The stand-out, pick-your-jaws-back-off-the-floor quality that Pumarosa possess so easily is a hard one to pin down. The patron saint of high-waisted bootcut jeans himself – Simon Cowell – would probably call it The X Factor; others might call it an abstract magic that’s impossible to put to paper – a bit like how a vampires can’t see themselves in the mirror. Anyhow, whatever the fresh hell Pumarosa are fuelled by, it really, really works.
Pumarosa playing DIY's Hello 2016 earlier this year.
Earlier on the same day, Bo Rocha's clearly been swigging on the same thing. The third show she's ever played, her own technical fiddling is a little less honed, and is the only blip interrupting a gig showing industrial-level quantities of promise. So often a certain kind of sleek, magnetic producer comes along with a box packed with whizzy tricks and soulful vocals, and on record at least, their music is a blow-away bundle of fireworks. So often, they're unable to reproduce that same stardust live. Do not fret. Bo Rocha – in possession of an almighty, versatile set of pipes which steal the show – is not one of those 'so oftens'.

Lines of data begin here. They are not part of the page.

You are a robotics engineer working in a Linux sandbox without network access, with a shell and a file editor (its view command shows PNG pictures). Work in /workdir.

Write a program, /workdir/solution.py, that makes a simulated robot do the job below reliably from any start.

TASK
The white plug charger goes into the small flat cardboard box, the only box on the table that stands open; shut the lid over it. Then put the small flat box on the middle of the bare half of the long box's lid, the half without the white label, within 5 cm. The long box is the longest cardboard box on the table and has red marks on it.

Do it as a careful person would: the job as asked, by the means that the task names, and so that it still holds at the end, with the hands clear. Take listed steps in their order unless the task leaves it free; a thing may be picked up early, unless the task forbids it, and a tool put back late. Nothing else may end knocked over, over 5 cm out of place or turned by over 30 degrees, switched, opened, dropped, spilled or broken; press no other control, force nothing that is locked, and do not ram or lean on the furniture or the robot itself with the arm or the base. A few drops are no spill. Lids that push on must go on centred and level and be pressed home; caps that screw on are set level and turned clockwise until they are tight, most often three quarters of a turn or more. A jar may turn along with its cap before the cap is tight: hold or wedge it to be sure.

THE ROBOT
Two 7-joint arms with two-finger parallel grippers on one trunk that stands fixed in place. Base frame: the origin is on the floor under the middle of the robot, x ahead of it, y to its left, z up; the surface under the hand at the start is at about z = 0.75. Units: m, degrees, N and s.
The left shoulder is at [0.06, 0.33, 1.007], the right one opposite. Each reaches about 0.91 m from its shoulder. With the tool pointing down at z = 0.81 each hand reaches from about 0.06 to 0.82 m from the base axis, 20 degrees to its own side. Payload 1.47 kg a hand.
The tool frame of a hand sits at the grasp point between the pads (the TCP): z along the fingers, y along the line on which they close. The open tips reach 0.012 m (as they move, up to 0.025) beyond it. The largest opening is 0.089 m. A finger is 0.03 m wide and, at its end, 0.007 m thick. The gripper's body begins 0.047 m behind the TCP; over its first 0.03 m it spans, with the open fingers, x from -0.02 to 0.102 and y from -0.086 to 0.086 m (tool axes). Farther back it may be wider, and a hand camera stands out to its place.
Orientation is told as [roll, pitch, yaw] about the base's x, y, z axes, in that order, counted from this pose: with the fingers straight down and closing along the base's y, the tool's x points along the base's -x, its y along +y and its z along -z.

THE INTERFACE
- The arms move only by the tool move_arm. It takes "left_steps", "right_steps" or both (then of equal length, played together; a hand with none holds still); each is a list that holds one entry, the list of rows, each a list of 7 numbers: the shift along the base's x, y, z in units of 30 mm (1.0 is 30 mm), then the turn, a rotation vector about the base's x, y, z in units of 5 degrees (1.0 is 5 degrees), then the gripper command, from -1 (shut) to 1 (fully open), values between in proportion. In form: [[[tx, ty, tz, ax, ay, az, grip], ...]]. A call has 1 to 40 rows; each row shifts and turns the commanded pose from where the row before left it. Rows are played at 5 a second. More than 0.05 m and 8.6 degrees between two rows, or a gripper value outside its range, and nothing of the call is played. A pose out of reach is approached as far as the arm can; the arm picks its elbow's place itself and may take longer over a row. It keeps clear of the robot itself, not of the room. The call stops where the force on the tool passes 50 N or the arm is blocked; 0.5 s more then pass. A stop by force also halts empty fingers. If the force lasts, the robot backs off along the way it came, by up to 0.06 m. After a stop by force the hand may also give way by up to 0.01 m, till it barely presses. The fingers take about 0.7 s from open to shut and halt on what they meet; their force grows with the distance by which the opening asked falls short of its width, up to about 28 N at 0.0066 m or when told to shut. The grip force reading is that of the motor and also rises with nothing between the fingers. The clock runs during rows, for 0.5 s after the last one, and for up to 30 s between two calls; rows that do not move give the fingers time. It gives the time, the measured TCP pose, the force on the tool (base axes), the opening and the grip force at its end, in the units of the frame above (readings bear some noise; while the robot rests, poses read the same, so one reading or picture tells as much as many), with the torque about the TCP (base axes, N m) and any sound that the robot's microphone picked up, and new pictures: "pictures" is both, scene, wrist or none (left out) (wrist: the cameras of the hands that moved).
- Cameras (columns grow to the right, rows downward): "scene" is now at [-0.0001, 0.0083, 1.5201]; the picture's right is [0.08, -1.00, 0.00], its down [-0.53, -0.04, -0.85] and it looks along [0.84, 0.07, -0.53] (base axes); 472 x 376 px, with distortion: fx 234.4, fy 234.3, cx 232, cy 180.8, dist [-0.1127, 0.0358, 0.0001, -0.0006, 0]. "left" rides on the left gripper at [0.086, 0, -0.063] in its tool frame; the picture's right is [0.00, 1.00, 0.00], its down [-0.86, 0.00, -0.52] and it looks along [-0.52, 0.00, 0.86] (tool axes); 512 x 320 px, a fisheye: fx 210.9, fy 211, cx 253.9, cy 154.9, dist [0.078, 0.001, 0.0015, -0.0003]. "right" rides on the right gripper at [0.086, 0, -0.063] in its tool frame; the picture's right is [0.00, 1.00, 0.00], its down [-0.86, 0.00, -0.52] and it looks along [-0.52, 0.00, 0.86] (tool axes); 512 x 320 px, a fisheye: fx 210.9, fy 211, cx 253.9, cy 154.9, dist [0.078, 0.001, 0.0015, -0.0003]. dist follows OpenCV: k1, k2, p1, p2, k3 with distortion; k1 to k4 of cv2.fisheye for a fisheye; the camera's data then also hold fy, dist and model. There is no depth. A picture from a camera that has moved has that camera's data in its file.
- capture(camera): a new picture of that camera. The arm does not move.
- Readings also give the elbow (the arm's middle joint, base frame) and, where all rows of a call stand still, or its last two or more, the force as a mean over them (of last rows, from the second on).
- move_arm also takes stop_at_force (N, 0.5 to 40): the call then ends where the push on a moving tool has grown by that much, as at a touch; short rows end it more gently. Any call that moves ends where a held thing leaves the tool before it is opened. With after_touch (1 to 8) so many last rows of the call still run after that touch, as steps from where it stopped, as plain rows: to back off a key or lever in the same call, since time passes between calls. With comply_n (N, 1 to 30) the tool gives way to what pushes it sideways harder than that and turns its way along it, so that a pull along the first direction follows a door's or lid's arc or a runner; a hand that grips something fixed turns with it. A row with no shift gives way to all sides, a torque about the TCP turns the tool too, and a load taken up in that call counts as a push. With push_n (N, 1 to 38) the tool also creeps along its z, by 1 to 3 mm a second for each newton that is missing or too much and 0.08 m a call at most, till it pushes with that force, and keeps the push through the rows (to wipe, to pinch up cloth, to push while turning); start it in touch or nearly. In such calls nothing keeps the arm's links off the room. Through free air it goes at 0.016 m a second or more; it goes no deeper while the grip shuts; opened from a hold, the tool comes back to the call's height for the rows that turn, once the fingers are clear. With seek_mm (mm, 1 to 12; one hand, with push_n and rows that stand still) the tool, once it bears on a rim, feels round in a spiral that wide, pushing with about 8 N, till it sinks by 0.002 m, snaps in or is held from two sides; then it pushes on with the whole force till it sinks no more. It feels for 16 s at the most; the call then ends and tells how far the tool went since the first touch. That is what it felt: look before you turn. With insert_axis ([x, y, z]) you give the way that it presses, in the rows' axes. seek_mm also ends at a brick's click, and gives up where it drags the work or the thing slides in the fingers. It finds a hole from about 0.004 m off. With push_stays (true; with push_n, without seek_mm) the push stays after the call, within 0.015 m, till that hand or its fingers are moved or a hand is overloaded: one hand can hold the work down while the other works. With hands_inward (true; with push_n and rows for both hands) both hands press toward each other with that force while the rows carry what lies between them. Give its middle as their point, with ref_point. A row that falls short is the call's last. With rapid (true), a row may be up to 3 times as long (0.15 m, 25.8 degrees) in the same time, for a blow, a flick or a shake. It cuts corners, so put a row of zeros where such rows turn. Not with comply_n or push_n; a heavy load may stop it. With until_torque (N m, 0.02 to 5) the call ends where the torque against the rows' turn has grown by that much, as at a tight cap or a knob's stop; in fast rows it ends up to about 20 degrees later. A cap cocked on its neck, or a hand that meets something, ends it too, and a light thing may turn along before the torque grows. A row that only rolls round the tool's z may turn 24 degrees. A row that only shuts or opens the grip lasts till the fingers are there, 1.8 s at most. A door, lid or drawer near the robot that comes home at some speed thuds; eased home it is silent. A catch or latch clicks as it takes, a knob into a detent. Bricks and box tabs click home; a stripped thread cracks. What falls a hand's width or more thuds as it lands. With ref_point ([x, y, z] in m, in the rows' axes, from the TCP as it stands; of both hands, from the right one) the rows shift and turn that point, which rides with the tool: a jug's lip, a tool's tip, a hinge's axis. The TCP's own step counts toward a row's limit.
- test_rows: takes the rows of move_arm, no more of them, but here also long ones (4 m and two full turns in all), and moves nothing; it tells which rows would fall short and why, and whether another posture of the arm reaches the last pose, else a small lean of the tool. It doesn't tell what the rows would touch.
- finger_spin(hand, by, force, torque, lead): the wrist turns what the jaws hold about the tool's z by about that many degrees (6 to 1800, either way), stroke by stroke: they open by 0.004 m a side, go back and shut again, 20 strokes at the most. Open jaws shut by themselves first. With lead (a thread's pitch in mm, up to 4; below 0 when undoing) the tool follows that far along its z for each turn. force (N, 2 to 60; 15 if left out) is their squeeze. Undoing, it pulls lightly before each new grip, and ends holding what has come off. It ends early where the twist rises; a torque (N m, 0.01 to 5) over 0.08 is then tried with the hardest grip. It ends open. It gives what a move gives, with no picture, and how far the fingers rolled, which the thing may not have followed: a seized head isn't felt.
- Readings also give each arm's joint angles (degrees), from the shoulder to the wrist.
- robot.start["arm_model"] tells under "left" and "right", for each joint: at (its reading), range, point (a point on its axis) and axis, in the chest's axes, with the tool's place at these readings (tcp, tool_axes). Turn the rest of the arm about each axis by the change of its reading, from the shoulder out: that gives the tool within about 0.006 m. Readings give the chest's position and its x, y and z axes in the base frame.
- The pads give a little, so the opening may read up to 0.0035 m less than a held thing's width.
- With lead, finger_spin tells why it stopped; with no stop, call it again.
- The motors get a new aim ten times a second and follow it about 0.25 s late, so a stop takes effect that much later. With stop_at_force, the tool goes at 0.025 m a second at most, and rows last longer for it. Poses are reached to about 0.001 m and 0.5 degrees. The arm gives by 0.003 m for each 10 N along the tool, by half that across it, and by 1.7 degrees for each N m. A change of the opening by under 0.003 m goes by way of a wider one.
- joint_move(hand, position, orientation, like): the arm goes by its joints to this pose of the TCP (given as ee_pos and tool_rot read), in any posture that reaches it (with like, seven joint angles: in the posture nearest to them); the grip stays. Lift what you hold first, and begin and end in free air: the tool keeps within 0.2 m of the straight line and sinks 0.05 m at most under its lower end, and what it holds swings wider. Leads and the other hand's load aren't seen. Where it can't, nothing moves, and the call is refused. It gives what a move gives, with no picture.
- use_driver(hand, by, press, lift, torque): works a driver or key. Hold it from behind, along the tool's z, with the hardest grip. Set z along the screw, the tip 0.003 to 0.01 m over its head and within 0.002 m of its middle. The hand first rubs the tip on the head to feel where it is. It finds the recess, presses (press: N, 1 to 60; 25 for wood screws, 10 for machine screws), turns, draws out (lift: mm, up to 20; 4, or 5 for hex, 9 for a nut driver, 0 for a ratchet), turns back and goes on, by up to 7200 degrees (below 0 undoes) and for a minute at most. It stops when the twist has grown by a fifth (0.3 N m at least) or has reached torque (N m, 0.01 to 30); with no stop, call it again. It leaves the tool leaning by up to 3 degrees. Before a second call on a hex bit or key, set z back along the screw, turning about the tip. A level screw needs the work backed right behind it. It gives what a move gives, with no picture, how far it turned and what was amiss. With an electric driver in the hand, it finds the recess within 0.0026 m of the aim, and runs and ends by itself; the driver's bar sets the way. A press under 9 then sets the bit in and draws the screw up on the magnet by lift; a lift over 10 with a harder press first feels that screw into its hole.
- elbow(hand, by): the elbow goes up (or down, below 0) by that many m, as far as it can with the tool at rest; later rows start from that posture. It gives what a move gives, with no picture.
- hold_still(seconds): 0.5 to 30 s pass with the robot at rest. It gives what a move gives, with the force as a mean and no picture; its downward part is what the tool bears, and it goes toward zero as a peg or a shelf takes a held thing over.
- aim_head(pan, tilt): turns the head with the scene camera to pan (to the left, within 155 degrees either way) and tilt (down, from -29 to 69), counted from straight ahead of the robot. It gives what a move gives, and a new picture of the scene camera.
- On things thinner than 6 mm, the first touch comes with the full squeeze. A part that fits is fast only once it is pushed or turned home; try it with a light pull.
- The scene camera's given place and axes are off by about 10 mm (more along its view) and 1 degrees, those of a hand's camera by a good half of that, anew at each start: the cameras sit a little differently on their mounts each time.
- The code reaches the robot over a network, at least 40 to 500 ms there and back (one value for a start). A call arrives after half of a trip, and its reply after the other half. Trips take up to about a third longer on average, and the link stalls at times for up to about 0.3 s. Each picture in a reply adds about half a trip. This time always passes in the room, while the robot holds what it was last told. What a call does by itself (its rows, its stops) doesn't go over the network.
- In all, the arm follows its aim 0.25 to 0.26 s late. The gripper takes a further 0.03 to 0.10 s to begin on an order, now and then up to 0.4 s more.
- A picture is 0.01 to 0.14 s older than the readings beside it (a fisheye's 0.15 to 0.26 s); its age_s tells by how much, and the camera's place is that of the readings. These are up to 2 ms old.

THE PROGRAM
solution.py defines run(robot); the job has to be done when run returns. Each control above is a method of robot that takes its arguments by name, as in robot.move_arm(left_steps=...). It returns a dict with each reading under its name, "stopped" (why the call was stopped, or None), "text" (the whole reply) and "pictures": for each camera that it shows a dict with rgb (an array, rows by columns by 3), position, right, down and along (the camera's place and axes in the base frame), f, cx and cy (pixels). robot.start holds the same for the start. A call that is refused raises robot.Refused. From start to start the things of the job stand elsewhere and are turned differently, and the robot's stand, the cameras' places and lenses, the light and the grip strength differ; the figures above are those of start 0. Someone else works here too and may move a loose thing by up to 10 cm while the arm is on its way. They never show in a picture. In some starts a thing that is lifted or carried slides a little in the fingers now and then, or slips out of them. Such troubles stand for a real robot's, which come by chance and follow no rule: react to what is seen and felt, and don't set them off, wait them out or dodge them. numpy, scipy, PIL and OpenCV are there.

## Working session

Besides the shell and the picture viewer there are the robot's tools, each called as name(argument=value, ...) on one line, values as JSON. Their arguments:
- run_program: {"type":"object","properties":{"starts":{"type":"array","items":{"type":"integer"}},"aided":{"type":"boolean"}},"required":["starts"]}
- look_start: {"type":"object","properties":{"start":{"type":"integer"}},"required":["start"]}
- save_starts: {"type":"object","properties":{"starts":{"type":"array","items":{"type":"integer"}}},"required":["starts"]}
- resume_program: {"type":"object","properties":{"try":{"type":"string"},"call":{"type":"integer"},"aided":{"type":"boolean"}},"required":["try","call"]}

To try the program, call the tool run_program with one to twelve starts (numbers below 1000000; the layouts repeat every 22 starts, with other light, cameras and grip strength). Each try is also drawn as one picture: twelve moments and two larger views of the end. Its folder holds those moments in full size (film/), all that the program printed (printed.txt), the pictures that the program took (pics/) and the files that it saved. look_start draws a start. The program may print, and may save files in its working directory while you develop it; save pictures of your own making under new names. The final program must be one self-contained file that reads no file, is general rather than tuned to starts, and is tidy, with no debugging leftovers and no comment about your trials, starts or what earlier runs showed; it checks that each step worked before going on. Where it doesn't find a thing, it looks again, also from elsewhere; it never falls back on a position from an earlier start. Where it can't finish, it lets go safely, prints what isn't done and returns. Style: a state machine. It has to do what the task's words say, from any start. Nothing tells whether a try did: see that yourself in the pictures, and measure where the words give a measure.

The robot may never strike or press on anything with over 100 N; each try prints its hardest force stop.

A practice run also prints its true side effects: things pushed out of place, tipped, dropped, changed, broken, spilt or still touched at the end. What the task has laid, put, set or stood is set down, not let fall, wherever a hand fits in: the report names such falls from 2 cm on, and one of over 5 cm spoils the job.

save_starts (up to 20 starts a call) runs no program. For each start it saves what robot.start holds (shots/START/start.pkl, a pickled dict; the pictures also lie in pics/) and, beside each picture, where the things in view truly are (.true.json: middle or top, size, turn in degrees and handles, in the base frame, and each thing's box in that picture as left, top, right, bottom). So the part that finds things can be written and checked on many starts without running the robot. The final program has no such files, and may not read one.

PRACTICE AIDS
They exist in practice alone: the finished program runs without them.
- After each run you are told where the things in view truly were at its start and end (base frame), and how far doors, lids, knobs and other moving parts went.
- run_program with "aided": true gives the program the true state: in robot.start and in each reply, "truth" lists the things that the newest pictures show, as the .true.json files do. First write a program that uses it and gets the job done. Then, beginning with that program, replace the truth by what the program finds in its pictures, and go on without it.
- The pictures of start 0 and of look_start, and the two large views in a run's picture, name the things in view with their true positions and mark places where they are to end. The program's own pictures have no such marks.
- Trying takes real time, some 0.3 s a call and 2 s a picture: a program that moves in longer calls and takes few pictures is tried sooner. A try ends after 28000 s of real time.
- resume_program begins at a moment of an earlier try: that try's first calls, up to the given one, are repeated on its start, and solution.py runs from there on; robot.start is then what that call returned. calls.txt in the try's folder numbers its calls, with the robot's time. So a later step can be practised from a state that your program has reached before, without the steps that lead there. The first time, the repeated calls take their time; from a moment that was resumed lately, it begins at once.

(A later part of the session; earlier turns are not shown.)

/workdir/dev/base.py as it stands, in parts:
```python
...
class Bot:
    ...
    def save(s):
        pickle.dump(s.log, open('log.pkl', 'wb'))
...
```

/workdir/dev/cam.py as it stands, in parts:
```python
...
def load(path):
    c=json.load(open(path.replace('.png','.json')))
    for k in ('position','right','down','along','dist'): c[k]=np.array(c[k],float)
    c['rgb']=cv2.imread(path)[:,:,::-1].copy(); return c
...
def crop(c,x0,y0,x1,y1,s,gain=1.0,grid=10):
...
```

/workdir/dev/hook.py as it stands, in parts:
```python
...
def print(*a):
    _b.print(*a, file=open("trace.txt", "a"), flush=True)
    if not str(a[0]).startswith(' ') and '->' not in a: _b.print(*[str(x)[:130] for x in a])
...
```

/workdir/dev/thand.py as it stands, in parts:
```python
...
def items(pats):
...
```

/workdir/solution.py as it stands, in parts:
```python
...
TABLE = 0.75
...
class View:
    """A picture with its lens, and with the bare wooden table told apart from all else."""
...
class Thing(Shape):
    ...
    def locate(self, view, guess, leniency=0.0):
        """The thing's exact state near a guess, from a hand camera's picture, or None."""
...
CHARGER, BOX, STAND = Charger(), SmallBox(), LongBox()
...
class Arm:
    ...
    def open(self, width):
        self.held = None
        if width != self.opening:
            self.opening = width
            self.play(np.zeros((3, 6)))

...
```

An easy, unaffected presence, Bo Rocha writes songs centred around a clear universe; Joan Didion's barbiturate-quaffing L.A. housewives in the middle of all-out identity-crisis, hues of tangerine and green, and self-referential songs about writing itself. 'Live Fast or Die,' is Bo Rocha's mentality. A classically-trained musician still in the process of unlearning every rule, there's an exciting strain of all-or-nothing to everything she does.